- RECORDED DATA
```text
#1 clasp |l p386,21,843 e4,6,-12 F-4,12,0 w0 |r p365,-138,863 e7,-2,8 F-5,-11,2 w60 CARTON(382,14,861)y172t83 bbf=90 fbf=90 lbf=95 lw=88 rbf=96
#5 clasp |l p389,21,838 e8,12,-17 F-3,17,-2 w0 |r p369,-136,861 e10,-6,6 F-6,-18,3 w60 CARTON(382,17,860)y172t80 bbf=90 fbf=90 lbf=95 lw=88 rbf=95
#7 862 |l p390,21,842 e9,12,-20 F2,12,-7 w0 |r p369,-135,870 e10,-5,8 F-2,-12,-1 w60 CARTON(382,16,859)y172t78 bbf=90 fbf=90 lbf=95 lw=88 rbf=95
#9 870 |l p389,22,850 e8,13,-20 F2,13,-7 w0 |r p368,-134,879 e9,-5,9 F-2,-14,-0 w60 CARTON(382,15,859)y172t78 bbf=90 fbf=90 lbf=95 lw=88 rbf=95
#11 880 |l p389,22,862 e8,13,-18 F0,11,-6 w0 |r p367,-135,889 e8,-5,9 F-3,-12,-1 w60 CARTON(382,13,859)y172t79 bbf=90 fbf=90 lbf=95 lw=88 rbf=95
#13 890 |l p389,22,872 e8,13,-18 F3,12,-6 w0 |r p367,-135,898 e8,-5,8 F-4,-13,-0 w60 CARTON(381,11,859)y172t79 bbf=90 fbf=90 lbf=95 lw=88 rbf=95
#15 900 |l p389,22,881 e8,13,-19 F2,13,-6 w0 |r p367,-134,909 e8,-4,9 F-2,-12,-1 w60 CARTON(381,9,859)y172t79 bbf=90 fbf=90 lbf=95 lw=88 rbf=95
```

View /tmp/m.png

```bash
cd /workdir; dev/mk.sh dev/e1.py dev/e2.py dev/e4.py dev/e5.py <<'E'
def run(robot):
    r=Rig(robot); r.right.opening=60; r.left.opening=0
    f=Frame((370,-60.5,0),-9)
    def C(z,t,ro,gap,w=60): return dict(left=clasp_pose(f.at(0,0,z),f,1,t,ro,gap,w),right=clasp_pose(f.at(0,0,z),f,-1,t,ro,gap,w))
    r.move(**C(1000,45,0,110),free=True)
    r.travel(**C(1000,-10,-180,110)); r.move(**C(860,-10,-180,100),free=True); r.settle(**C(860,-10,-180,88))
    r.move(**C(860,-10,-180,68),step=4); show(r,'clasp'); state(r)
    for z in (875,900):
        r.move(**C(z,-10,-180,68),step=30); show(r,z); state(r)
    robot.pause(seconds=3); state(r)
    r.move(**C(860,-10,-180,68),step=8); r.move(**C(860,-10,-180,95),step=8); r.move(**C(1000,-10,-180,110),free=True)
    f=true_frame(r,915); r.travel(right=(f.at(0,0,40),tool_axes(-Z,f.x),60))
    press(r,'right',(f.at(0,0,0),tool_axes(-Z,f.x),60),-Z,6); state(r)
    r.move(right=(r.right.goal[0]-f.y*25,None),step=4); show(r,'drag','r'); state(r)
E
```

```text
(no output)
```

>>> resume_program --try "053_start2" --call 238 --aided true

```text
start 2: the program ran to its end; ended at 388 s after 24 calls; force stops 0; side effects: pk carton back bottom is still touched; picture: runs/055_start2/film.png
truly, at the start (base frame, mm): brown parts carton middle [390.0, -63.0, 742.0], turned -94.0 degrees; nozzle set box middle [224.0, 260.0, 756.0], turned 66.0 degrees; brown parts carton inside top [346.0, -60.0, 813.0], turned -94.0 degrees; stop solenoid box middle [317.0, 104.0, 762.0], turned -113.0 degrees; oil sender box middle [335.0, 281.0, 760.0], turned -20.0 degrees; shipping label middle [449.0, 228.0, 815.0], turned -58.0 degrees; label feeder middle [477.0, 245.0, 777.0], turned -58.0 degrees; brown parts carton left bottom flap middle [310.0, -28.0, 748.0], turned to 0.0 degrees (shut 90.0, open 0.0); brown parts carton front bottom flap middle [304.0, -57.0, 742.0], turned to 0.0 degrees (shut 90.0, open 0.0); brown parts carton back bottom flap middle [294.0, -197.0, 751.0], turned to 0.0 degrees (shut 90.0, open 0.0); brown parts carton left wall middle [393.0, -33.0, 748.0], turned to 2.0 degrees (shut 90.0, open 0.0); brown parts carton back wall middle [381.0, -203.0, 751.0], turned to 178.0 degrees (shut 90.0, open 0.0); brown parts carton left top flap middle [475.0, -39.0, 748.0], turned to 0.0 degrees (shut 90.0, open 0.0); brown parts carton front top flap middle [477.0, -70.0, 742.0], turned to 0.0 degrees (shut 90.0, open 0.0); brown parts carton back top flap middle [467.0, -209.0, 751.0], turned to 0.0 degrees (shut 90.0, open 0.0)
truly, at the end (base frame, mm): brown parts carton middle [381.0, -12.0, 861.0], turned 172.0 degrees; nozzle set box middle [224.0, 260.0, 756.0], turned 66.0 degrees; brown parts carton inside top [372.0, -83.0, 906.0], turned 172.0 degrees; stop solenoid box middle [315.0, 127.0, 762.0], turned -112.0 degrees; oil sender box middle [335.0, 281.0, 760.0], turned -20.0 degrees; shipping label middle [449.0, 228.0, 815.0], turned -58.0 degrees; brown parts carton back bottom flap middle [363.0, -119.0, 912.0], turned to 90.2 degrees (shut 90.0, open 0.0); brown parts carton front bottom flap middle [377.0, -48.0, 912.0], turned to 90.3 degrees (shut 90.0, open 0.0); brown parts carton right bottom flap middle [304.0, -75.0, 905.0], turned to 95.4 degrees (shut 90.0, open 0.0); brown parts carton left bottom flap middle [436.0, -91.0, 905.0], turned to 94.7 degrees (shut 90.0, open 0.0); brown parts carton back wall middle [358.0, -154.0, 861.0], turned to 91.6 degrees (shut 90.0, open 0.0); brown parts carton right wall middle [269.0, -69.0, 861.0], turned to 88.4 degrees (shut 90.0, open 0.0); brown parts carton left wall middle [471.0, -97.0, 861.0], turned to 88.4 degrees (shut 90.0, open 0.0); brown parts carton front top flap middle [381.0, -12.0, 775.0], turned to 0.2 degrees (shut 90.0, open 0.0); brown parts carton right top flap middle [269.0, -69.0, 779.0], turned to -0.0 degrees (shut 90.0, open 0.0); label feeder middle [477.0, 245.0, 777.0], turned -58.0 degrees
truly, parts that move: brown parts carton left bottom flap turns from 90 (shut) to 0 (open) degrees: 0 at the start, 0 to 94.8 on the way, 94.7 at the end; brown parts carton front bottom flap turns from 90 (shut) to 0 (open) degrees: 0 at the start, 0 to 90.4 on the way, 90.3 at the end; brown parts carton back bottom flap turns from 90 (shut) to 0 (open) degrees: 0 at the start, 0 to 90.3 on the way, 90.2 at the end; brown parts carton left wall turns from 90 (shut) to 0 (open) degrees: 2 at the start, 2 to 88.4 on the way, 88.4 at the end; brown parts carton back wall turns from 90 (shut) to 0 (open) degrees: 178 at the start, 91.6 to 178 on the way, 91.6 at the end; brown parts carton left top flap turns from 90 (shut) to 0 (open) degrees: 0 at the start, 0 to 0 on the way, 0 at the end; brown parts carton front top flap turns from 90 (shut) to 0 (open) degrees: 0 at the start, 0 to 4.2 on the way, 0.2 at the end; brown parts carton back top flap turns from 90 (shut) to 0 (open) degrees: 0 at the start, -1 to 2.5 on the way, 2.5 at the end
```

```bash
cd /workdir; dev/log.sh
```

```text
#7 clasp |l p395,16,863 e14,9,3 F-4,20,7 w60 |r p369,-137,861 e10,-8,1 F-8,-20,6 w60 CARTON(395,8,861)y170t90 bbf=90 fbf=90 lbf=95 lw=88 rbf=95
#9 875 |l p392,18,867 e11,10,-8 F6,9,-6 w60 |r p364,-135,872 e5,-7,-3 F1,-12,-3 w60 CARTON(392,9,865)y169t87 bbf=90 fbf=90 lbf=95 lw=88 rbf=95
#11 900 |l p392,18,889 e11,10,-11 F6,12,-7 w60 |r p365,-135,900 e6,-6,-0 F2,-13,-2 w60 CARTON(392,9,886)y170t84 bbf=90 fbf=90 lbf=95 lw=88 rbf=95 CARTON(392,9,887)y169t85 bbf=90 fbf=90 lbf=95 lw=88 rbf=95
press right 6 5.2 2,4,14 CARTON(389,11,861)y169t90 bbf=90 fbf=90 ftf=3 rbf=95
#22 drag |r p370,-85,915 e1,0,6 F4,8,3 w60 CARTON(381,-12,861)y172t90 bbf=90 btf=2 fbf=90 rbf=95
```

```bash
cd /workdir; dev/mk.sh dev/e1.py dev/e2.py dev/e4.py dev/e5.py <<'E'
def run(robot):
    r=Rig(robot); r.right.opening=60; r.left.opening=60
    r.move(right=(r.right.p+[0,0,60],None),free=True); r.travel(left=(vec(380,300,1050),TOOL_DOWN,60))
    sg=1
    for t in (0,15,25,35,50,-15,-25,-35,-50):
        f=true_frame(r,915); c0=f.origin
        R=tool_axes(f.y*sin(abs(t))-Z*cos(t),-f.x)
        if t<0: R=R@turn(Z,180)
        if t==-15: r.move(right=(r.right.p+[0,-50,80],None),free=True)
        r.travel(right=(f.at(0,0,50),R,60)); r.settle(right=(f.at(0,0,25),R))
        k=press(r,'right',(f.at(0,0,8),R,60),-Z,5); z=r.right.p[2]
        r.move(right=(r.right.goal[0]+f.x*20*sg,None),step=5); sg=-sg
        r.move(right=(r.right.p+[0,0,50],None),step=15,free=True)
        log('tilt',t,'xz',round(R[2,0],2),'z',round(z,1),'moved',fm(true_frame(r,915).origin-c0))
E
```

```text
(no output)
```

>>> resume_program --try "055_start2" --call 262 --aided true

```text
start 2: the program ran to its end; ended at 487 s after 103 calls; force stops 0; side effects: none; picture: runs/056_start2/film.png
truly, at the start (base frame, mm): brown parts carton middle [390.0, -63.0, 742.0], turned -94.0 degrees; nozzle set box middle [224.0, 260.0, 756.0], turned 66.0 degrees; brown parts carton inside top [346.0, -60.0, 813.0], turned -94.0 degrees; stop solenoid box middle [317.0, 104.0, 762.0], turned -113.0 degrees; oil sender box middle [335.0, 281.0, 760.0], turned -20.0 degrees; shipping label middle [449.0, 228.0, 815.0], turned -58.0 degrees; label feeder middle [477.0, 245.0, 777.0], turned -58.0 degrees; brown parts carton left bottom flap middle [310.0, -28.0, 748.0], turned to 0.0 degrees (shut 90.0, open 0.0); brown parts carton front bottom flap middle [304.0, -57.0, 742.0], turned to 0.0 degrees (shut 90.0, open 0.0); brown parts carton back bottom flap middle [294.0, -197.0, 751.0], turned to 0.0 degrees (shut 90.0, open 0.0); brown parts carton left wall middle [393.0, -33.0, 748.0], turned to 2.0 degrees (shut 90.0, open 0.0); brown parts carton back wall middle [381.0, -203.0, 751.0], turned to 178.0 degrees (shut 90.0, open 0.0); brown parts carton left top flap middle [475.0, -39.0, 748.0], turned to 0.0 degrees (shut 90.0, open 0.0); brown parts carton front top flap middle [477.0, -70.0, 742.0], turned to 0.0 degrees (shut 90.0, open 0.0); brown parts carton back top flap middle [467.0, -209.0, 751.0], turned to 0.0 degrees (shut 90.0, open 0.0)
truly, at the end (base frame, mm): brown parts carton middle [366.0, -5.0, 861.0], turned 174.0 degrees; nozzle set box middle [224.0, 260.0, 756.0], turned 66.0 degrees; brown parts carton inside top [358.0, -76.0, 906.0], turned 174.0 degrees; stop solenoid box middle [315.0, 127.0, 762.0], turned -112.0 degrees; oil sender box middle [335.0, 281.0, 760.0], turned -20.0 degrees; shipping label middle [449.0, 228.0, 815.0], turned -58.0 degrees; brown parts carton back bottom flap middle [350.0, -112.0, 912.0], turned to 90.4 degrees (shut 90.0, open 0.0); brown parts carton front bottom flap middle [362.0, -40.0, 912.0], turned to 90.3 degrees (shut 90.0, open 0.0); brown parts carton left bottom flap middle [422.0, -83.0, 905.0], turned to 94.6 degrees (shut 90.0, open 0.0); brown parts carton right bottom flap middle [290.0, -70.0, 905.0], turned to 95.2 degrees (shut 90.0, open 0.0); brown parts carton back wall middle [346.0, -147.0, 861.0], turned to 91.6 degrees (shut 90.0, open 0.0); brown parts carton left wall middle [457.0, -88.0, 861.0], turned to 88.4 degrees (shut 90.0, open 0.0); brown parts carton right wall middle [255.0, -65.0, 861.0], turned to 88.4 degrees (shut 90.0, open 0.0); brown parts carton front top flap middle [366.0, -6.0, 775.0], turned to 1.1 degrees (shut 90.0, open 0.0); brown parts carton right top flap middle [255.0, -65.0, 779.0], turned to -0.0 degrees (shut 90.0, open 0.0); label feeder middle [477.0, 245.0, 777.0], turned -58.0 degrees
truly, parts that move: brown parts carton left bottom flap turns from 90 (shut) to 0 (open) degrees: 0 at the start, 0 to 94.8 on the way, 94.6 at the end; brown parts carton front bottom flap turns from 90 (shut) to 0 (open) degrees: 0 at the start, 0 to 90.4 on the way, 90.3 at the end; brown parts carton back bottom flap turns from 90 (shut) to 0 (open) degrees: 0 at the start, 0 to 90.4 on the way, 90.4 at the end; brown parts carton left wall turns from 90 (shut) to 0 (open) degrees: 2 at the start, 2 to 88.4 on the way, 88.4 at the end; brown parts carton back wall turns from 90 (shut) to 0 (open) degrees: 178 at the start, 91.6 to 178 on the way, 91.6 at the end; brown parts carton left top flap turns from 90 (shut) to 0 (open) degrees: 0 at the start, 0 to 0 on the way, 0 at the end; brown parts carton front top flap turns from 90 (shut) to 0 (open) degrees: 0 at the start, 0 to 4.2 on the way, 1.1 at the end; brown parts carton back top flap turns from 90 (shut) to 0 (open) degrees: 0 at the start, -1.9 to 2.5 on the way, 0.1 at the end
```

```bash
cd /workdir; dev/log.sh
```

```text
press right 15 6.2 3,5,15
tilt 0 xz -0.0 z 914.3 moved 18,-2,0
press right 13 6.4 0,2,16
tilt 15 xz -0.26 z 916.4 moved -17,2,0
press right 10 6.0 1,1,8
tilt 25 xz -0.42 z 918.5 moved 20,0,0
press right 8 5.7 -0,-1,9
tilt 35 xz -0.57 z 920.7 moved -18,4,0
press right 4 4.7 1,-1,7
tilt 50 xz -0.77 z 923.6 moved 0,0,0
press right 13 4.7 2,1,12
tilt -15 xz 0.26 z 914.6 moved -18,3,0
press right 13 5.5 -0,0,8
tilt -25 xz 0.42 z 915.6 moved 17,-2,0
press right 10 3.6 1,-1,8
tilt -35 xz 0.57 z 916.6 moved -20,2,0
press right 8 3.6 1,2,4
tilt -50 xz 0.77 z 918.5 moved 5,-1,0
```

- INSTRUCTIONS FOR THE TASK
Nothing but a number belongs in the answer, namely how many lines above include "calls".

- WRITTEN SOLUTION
2